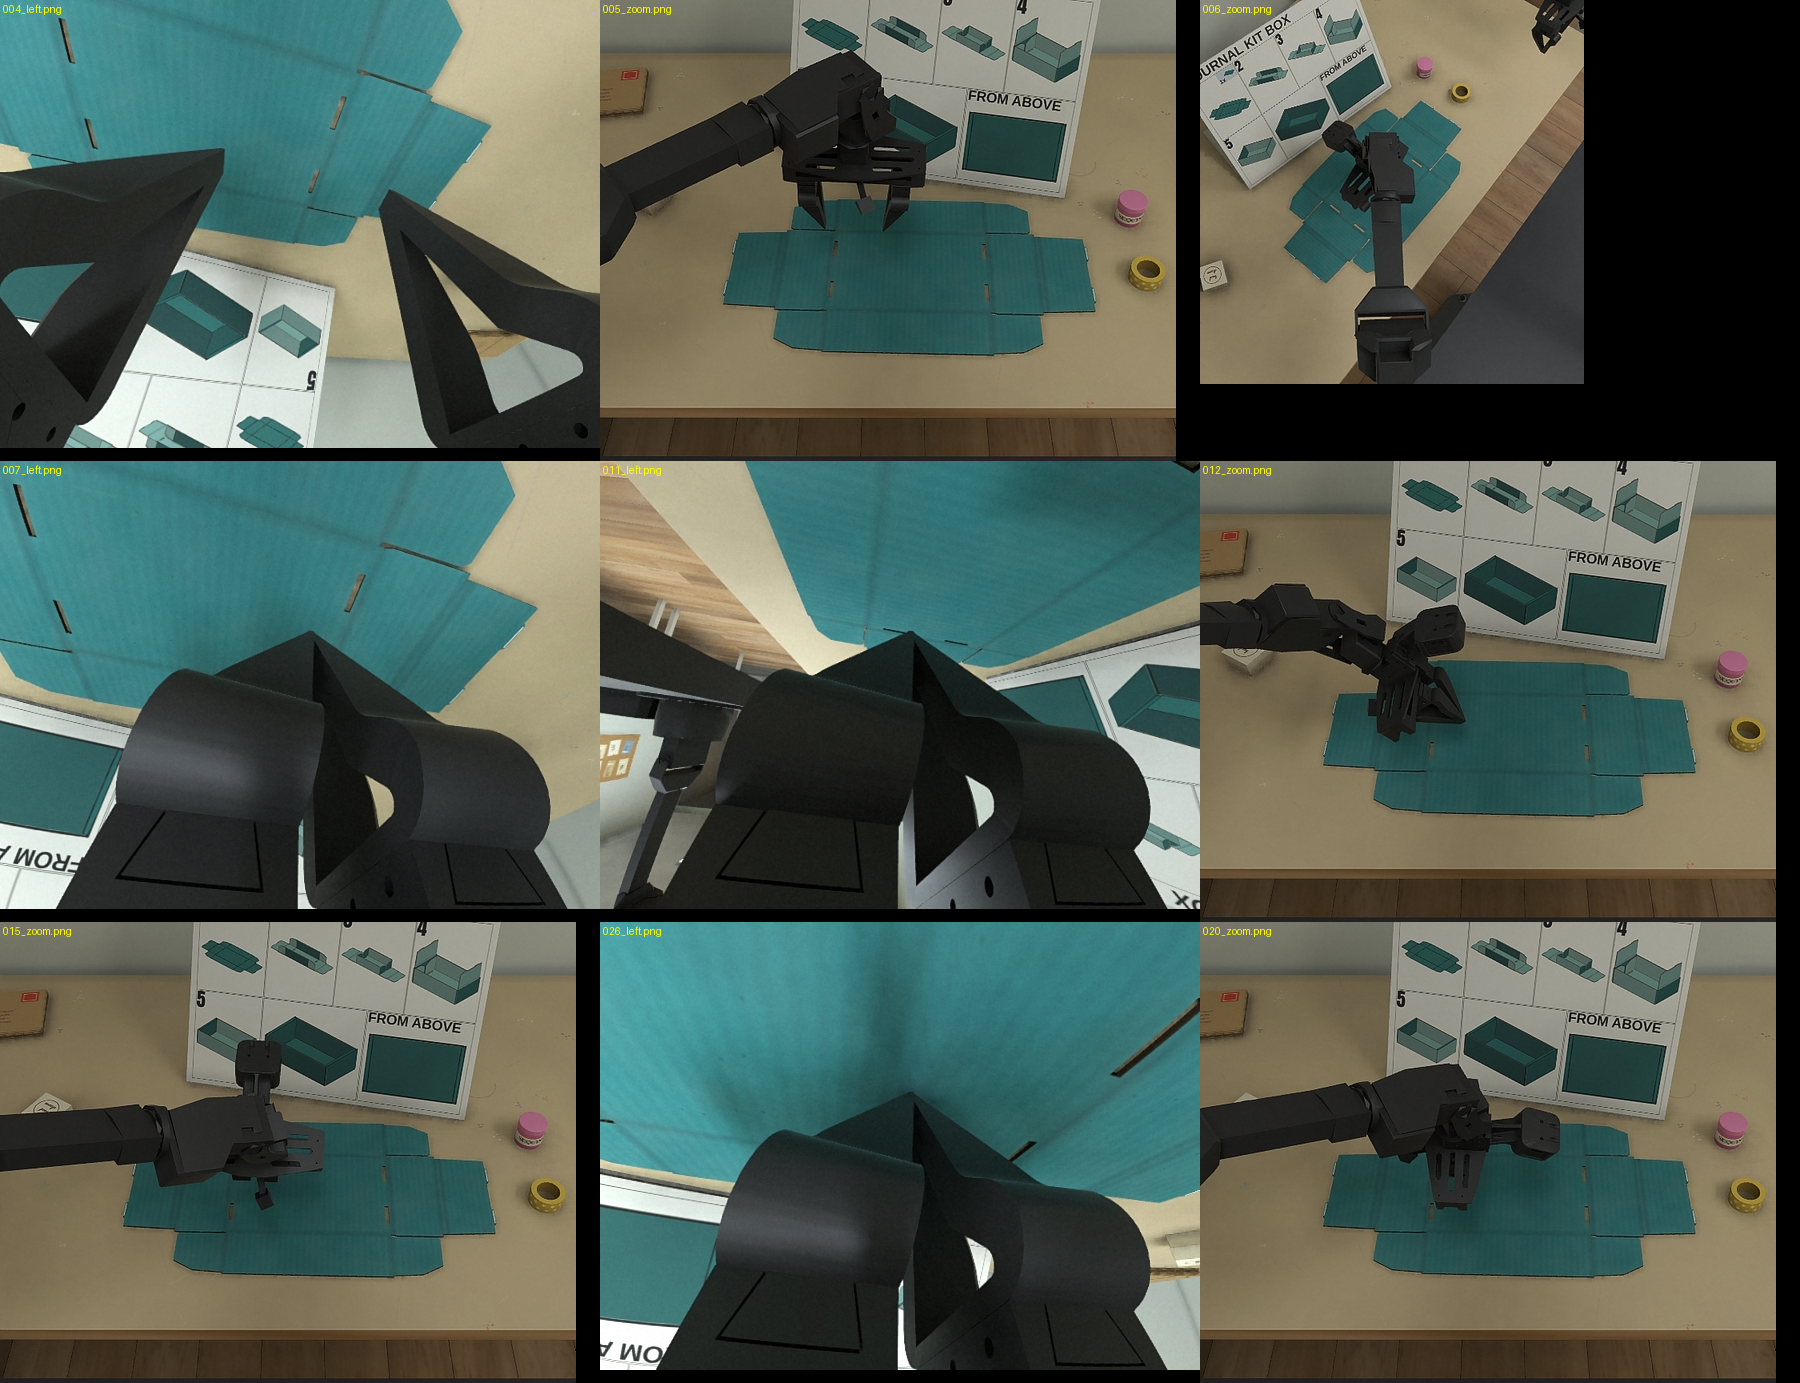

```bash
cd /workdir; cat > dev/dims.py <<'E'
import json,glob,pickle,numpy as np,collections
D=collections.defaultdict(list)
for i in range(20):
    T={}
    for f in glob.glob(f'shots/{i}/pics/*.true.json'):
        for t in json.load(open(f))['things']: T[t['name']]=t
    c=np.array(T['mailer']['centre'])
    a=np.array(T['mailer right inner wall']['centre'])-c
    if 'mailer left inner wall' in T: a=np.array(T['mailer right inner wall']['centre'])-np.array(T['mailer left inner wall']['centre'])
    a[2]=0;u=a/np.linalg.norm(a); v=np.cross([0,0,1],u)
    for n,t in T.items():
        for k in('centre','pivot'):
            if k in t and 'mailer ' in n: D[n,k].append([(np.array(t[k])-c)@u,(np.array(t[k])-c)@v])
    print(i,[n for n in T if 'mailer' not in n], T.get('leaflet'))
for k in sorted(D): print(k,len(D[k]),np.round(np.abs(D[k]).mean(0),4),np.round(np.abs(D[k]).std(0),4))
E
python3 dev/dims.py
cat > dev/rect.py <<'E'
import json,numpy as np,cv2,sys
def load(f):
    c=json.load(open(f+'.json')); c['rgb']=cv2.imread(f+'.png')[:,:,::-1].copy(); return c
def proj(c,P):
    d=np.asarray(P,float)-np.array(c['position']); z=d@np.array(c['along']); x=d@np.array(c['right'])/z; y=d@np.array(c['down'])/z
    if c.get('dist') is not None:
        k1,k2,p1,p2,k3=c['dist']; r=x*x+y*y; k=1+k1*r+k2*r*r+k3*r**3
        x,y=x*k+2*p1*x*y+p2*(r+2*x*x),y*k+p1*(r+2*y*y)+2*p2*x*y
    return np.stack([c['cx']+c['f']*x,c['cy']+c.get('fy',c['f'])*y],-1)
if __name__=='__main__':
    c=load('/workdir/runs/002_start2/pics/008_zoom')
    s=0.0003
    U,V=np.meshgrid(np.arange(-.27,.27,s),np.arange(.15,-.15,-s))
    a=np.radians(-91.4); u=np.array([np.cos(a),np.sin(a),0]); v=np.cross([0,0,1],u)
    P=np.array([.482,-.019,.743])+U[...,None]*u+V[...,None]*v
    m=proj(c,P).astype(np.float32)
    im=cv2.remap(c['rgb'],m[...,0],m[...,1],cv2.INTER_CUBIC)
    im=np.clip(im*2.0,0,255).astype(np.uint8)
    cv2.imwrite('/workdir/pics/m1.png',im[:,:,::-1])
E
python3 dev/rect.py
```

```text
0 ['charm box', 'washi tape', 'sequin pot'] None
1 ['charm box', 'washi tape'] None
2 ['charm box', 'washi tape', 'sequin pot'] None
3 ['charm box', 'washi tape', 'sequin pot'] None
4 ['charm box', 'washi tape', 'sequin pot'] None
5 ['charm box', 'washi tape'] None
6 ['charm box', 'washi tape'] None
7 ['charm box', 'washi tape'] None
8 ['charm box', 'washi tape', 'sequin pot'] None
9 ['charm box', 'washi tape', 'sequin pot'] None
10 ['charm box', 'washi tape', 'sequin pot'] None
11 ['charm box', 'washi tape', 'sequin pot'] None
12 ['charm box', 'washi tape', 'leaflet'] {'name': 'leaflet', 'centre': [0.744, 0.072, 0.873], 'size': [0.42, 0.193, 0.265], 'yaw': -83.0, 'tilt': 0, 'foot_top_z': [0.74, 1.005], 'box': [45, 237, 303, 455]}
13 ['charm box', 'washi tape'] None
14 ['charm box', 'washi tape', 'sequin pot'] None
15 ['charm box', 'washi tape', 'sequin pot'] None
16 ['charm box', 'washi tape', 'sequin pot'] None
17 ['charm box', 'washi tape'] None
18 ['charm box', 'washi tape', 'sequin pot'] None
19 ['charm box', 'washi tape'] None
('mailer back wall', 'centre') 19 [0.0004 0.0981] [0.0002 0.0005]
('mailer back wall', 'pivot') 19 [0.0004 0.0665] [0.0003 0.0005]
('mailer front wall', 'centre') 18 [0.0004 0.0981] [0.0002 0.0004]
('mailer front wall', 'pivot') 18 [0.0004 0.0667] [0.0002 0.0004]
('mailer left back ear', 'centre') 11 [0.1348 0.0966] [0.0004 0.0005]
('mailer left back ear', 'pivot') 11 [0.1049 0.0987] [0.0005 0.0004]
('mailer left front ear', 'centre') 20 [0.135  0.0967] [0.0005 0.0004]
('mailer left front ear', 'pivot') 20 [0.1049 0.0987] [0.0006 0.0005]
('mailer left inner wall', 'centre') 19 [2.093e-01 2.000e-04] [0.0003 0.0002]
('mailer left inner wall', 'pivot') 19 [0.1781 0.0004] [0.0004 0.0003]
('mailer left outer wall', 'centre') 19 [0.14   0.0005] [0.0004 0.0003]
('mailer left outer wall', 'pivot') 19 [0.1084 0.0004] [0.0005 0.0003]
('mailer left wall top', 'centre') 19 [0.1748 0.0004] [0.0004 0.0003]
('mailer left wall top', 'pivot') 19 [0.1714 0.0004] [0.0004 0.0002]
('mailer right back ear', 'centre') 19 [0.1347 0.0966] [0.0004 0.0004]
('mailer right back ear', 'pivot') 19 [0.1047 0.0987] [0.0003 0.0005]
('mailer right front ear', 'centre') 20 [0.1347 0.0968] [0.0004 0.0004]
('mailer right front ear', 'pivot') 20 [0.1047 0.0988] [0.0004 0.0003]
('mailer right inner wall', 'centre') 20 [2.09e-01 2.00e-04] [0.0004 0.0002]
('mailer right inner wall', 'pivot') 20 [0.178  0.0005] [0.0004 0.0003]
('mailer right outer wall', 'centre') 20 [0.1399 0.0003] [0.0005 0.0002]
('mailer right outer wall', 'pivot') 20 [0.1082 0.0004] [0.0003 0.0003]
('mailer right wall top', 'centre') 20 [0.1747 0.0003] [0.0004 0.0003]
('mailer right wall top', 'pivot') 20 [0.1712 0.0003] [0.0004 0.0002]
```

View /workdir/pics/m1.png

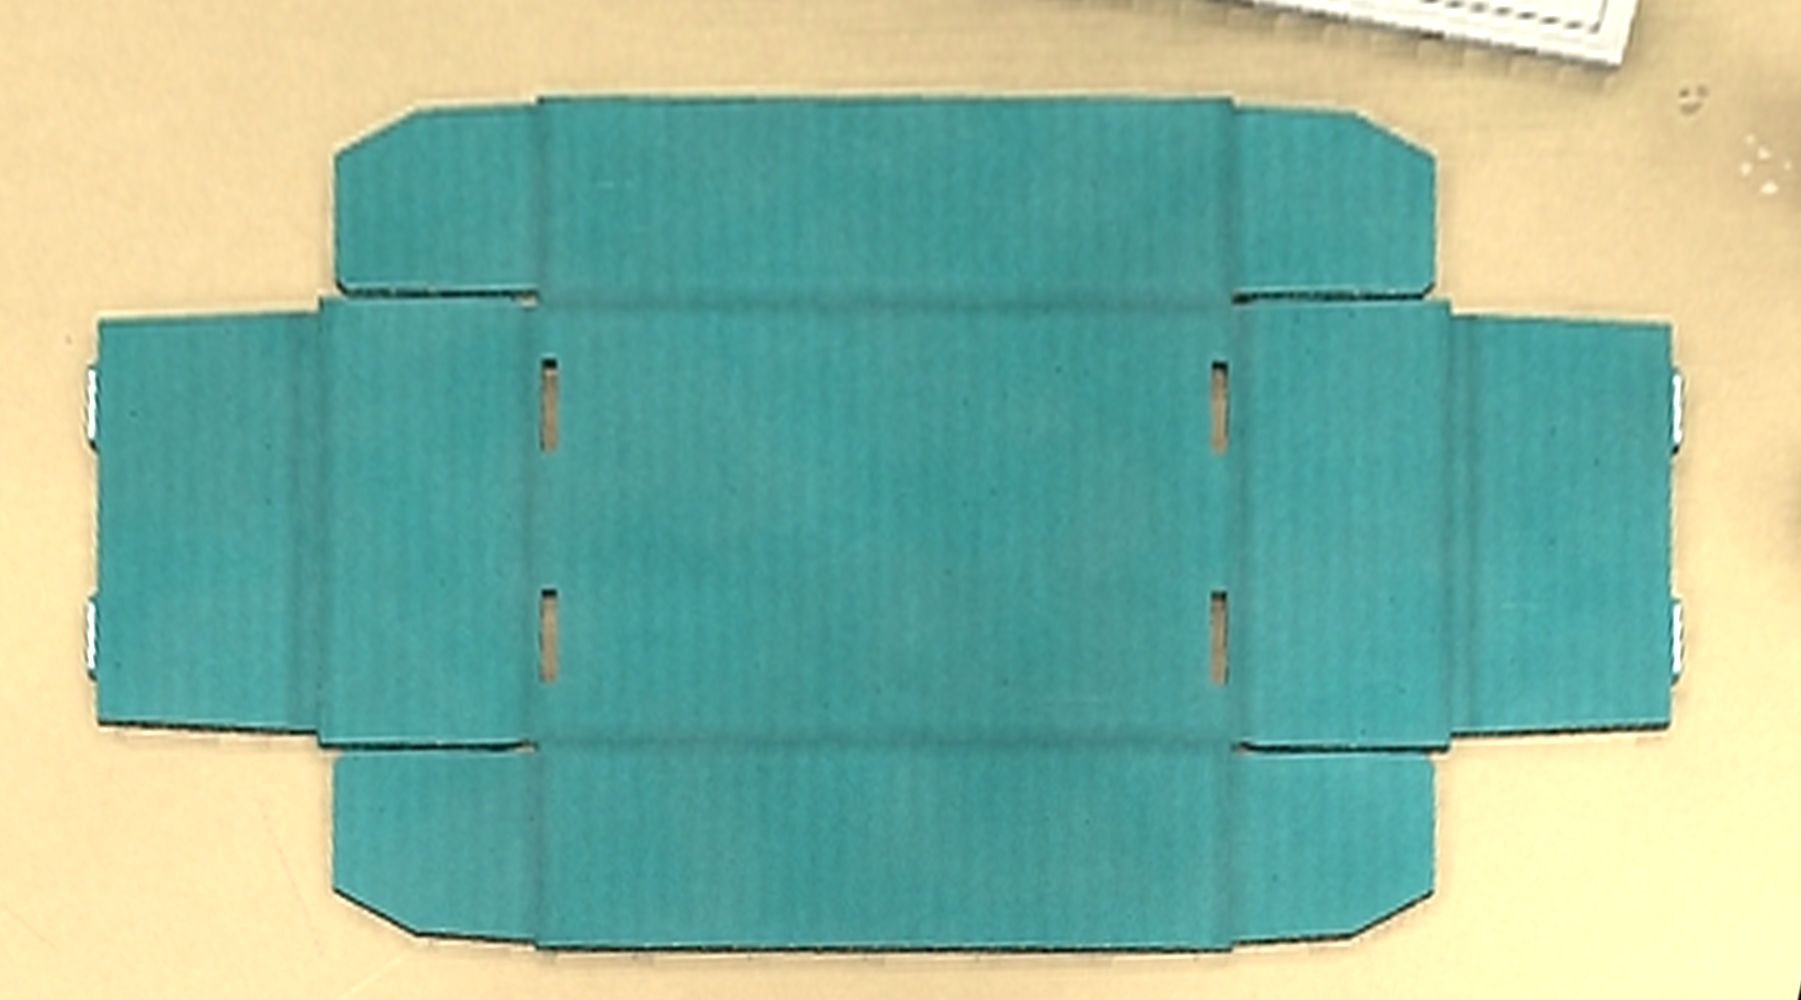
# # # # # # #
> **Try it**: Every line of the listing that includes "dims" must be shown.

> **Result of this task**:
cd /workdir; cat > dev/dims.py <<'E'
python3 dev/dims.py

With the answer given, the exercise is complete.